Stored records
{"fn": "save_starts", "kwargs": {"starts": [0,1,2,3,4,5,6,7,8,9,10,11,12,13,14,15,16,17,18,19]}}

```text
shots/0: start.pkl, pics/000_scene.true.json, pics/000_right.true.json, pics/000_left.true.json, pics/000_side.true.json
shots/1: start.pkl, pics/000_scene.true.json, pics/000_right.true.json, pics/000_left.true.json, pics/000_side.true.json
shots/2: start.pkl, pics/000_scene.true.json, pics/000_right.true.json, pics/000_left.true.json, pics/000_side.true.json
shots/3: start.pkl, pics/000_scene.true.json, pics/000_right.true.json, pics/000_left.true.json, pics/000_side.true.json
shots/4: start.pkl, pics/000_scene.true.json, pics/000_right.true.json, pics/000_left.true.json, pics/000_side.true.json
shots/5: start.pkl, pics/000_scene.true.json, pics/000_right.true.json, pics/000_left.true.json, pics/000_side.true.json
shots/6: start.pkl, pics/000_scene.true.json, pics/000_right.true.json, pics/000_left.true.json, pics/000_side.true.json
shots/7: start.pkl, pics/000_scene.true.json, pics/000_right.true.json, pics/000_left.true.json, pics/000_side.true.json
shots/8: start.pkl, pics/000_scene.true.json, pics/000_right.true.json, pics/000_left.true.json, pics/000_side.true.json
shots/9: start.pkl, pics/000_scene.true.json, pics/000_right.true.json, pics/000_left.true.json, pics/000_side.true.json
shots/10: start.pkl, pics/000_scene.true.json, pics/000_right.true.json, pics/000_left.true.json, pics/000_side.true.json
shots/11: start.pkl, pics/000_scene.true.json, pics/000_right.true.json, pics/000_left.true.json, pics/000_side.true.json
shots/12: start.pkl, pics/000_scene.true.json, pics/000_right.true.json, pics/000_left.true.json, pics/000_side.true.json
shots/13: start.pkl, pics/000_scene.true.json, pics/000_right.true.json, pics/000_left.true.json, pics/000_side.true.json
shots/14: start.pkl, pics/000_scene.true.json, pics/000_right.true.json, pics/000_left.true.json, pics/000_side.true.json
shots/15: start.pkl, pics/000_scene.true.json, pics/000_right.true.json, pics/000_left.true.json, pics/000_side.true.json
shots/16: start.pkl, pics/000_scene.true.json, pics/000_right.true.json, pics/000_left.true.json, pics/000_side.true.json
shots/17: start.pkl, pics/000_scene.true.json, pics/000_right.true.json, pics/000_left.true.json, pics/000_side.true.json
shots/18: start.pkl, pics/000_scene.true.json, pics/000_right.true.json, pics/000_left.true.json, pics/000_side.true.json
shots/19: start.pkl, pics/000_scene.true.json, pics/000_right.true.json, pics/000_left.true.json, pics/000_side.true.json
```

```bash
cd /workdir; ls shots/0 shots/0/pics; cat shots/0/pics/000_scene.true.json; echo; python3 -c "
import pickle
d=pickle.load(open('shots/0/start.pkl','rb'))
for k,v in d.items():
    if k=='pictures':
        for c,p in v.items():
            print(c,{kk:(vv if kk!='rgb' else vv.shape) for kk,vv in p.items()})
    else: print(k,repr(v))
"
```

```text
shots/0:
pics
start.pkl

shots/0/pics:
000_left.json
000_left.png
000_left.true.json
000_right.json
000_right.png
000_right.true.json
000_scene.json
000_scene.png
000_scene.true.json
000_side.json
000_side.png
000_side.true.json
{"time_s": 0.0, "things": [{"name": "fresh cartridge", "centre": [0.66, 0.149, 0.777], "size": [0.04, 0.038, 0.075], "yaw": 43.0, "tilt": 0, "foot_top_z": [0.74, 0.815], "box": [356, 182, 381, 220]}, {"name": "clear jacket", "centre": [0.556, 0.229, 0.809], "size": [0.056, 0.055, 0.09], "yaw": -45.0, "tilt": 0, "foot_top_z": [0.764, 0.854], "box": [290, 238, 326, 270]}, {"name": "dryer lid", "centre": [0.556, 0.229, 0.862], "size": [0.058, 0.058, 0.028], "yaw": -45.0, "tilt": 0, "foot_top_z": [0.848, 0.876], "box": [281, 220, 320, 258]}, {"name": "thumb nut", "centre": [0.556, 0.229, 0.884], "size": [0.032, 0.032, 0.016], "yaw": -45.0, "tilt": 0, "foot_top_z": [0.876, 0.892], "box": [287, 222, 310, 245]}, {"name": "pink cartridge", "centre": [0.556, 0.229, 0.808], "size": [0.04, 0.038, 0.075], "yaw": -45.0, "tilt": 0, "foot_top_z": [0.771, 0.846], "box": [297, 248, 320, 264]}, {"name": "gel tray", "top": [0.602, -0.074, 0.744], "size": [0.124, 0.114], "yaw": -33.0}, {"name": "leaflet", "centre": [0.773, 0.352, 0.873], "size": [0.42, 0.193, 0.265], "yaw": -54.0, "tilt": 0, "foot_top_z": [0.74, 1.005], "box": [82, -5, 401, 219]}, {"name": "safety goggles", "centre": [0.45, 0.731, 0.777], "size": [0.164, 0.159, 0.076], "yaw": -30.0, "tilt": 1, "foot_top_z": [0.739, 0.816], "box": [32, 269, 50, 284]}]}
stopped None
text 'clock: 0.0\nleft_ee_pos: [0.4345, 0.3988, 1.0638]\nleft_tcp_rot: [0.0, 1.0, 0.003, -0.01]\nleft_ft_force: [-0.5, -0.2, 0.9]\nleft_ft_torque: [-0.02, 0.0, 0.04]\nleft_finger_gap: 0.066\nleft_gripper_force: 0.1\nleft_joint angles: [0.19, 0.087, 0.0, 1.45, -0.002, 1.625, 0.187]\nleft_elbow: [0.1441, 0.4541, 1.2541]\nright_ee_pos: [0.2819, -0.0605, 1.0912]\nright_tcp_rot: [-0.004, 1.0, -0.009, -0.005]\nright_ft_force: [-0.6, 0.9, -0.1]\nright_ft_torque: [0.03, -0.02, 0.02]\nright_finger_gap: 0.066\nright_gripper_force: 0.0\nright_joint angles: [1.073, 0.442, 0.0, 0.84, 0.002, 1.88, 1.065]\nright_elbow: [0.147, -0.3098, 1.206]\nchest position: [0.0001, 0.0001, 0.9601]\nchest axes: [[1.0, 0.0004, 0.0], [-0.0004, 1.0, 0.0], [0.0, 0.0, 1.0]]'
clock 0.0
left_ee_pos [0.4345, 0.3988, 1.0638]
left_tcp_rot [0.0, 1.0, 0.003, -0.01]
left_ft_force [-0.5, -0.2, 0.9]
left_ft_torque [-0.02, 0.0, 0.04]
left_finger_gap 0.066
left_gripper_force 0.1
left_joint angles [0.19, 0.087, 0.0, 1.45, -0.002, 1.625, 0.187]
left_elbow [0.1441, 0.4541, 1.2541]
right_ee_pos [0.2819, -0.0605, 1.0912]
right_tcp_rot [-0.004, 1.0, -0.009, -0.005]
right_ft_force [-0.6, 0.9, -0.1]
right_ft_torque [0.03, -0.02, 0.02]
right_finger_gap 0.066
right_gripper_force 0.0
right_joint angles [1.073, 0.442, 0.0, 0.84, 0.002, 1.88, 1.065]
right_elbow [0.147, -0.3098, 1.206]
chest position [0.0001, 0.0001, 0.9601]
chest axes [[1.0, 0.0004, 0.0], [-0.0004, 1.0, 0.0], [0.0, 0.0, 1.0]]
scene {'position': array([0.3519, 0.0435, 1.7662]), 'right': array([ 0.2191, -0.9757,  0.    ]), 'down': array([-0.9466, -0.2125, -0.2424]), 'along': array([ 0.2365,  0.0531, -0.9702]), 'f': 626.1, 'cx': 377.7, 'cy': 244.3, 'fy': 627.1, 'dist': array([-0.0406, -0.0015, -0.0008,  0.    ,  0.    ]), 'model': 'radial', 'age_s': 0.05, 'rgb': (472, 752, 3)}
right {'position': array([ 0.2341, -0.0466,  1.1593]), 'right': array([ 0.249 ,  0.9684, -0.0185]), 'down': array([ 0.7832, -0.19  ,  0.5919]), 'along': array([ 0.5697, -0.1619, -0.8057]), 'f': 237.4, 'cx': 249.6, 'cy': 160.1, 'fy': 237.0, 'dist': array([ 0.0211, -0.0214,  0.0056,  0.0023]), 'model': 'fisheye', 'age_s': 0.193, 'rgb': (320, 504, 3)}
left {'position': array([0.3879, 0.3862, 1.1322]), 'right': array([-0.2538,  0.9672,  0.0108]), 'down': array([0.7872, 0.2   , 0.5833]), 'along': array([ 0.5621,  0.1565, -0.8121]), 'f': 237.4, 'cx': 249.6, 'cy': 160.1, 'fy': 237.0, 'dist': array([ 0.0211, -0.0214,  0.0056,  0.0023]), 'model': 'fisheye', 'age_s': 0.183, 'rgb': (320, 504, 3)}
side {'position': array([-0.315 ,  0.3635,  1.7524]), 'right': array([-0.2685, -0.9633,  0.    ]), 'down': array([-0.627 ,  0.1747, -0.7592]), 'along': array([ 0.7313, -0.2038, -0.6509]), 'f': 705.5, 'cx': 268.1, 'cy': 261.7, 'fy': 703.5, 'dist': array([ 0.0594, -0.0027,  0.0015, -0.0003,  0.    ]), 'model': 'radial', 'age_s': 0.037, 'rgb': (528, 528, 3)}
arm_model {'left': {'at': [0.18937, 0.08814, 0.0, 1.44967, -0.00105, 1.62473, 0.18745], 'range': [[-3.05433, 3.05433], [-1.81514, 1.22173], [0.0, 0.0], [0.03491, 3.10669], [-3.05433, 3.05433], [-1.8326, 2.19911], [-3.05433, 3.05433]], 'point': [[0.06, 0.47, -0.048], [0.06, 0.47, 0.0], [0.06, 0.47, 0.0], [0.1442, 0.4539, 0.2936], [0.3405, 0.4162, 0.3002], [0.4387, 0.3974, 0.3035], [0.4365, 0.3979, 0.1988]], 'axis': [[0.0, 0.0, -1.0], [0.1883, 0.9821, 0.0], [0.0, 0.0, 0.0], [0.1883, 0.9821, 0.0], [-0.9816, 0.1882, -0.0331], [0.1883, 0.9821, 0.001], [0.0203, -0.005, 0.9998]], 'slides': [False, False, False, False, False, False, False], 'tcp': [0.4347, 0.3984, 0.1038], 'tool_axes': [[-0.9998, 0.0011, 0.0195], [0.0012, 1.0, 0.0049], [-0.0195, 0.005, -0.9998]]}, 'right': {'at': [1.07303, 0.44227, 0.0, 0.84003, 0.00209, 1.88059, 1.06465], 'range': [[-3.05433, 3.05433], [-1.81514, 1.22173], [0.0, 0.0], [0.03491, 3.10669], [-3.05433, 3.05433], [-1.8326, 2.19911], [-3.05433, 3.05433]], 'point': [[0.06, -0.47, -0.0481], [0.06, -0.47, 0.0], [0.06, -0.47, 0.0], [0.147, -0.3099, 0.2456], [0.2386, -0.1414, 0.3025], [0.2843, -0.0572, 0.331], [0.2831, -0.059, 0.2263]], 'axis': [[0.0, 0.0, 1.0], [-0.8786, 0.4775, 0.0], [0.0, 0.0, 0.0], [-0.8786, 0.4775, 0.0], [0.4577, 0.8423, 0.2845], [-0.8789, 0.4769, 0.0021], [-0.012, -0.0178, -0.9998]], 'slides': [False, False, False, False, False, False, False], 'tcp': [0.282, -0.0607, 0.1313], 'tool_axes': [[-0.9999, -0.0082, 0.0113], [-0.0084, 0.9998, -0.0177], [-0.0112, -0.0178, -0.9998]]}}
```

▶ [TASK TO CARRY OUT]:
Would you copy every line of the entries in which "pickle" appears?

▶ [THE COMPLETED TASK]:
import pickle
d=pickle.load(open('shots/0/start.pkl','rb'))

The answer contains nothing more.